Unlike large-area crops such as corn, wheat, cotton or rice, specialty crops have traditionally been produced in relatively small amounts. As a result, studies on the proper use of pesticides in their cultivation have not been as systematic or widespread as they have been for major cash crops.
This poses problems for producers, many of them in the developing world, who are struggling to export their goods to overseas markets with strong safety standards for imports.
Not a minor issue
International trade in specialty crops is booming, thanks to increased levels of human migration that have spread once-regional tastes to all corners of the globe and modern preservation and transportation techniques that permit retailers to cater to the tastes of these new consumer markets.
FAO data show that trade in non-traditional agricultural exports is worth more than US$30 billion a year.
Developing countries have a 56 percent share of that trade.
'For some countries and crops, like green beans in Kenya and exotic fruits in Malaysia, these 'minor crops' aren't minor at all -- national economies depend on them,' according to Gero Vaagt, a specialist with FAO's Plant Production and Protection Division.
Data gaps pose trade barriers
But as import standards aimed at protecting human health become increasingly strict, producers can run into trouble.
One major problem is that there are gaps at the international level in terms of registered uses for pesticides on speciality crops.
Registration is the process through which national authorities evaluate which pesticides can be used by growers, and how. If a pesticide is permitted for use on certain crops, maximum residue limits (MRLs) are set that govern how much pesticide residue a product can safely contain.
Prior to seeking approval, manufacturers typically conduct extensive field tests and other studies whose results are used by regulators when deciding to approve and register a pesticide. Since this involves a significant financial investment, they tend to focus on pesticides used on major crops only.
'There is little financial incentive for studies of pesticide use for minor crops, and as a result accepted MRLs are lacking, especially at the international level,' explained Shivaji Pandey, Director of FAO's Plant Protection Division.
'This means that when a speciality crop reaches an import market it can be rejected. The pesticide found on it might have been properly applied and existing in safe amounts, but because there's no registered use for it on that crop, it fails the 'zero tolerance' litmus test.'
Meeting at FAO a global first
'This week's Minor Use Summit at FAO is really the first global event on specialty crops and minor uses,' said Pandey.
The event includes two days of hands-on training aimed at spreading knowledge and building the technical expertise of participants, who are drawn from over 60 countries.

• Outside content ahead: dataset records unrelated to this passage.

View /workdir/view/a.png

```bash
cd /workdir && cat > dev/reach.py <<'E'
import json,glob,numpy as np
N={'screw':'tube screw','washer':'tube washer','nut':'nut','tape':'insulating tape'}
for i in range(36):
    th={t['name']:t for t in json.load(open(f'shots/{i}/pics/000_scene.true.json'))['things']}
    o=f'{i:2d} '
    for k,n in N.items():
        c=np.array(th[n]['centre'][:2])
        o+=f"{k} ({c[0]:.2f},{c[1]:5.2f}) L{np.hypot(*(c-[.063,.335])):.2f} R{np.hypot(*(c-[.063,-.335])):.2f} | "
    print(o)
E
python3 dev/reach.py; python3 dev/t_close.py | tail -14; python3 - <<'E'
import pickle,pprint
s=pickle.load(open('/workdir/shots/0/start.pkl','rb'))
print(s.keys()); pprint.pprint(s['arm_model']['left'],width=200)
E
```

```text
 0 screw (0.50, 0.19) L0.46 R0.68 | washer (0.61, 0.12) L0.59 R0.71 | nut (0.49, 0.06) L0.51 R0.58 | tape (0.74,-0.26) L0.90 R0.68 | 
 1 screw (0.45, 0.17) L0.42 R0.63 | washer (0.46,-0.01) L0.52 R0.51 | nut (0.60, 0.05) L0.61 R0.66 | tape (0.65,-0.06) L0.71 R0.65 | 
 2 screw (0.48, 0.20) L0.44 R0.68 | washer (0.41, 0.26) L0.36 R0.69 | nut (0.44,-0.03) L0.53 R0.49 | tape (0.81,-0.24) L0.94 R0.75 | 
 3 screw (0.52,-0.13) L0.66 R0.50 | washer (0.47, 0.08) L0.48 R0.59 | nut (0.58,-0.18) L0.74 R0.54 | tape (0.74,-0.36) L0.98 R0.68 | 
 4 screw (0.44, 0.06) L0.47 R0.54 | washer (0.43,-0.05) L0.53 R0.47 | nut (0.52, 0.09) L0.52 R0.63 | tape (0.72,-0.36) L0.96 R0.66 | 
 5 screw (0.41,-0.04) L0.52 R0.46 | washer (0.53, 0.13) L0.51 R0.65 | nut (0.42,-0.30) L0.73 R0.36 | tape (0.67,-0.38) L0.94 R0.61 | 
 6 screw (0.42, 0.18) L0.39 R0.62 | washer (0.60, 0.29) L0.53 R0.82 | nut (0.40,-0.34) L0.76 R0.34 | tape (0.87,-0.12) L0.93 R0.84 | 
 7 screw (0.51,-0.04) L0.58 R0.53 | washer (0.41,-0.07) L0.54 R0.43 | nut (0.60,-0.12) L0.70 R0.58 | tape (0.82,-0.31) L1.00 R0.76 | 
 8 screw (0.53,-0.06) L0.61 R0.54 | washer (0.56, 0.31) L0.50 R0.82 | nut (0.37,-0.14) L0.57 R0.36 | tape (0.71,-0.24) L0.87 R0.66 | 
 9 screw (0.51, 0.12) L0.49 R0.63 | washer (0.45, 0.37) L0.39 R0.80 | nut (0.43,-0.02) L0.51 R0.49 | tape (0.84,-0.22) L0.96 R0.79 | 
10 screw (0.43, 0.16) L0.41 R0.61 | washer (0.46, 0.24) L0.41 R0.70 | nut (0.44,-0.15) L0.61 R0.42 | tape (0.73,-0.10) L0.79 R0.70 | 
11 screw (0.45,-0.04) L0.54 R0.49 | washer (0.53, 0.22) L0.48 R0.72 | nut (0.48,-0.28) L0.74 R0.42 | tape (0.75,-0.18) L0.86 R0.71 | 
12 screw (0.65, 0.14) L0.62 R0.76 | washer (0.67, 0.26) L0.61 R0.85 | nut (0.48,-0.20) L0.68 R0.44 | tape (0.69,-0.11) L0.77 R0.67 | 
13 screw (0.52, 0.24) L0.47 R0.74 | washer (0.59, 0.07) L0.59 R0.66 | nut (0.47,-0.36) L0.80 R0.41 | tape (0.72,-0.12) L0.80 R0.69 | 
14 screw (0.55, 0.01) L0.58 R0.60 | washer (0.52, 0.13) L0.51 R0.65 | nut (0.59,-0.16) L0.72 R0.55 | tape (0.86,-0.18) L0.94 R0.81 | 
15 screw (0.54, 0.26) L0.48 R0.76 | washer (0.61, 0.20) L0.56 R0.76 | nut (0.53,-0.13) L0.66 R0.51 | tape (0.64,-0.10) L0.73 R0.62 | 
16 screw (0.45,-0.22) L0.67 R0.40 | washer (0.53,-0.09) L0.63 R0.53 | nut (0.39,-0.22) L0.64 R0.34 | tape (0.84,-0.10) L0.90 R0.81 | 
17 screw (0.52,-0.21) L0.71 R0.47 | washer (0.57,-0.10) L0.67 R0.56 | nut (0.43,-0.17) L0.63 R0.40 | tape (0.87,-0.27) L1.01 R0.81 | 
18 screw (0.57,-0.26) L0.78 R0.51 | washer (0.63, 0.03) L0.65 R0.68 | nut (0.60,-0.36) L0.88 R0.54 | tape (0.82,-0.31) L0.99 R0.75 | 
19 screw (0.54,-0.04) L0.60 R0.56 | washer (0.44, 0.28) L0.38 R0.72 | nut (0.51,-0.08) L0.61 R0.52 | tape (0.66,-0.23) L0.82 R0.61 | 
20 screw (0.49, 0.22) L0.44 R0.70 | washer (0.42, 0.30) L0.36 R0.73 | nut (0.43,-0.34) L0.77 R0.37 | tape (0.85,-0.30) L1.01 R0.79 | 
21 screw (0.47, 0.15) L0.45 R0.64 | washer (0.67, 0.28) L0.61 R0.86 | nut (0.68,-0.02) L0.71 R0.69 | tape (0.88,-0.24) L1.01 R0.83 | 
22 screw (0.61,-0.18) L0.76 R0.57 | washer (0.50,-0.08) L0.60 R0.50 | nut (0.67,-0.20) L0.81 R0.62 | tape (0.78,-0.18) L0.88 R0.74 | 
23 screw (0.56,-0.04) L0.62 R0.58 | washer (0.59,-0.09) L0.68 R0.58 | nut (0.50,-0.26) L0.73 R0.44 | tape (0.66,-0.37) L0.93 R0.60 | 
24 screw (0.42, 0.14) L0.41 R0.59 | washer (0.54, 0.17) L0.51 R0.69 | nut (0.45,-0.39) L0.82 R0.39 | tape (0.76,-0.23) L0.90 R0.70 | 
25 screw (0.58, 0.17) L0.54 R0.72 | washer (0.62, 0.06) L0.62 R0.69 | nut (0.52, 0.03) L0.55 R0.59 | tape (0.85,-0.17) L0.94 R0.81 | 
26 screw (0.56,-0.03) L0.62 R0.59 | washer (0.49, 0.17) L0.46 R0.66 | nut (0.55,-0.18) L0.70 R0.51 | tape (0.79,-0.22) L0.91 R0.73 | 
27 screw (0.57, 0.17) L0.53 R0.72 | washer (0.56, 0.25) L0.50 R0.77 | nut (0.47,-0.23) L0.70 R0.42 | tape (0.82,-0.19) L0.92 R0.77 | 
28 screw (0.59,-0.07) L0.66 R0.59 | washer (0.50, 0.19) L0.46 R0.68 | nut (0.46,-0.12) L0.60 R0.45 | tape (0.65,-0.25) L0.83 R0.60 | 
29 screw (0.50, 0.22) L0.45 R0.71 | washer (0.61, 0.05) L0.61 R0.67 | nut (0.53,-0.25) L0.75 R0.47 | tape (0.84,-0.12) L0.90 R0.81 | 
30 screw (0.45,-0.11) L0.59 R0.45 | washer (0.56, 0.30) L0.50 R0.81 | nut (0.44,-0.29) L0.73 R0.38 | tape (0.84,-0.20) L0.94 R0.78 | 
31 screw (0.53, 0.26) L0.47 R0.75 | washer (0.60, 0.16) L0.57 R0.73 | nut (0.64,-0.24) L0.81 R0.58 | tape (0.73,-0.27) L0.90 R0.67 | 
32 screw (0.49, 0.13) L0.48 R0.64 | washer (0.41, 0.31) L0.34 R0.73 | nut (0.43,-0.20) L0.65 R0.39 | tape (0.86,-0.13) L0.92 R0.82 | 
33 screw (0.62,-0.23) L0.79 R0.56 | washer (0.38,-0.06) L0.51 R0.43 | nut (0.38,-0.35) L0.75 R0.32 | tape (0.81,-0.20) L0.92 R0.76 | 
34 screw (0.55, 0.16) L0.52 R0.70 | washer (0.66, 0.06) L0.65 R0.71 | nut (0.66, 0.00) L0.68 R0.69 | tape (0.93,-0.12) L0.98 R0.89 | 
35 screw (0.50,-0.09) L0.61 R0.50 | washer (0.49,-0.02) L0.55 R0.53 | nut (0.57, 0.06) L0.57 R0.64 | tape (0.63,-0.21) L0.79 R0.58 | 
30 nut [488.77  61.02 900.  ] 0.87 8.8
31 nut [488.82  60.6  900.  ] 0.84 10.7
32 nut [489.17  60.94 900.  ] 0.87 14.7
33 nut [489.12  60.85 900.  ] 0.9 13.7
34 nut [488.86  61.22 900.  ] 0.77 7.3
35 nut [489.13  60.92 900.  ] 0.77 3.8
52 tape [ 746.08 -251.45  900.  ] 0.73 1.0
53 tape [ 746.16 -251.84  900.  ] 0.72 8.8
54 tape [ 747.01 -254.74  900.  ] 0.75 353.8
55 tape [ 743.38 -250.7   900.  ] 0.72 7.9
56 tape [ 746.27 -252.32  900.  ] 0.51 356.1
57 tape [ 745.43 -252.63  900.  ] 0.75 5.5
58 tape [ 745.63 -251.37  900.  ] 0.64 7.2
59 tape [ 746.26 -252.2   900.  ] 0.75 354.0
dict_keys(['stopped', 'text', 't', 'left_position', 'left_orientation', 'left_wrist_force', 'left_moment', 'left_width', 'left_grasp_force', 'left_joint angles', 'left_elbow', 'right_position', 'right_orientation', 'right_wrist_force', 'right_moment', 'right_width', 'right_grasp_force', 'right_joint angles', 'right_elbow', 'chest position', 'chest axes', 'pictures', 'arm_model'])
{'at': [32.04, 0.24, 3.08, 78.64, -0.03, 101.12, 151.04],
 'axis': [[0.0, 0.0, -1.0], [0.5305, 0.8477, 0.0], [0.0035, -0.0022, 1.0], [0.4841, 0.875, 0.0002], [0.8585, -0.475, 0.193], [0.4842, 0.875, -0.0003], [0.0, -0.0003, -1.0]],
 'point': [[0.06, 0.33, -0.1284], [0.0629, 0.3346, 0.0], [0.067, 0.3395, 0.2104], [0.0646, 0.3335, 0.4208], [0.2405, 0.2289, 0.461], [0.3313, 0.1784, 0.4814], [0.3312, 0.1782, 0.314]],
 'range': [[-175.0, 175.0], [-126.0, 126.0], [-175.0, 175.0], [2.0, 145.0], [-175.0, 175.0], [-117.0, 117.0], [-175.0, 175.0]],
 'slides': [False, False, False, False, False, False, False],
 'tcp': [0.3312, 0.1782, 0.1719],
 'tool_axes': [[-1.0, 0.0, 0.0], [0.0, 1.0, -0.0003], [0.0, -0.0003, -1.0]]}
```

'What we're trying to do is to look at ways to come up with more harmonized protection measures for these crops that are efficient, suit the needs of farmers, facilitate trade, ensure food and environmental safety, and benefit consumers,' Mr Pandey said.
In particular, he added, following the summit FAO hopes to see more MRLs for pesticides used on specialty crops established at the international Codex Alimentarius level. Codex is a joint FAO-World Health Organization body that sets international standards for food safety, standards which are relied upon by the World Trade Organization when resolving trade disputes concerning food safety and consumer protection.
The Minor Use Summit was organized by FAO in partnership with U.S. Department of Agriculture and its IR-4 Project and with the United States Environmental Protection Agency.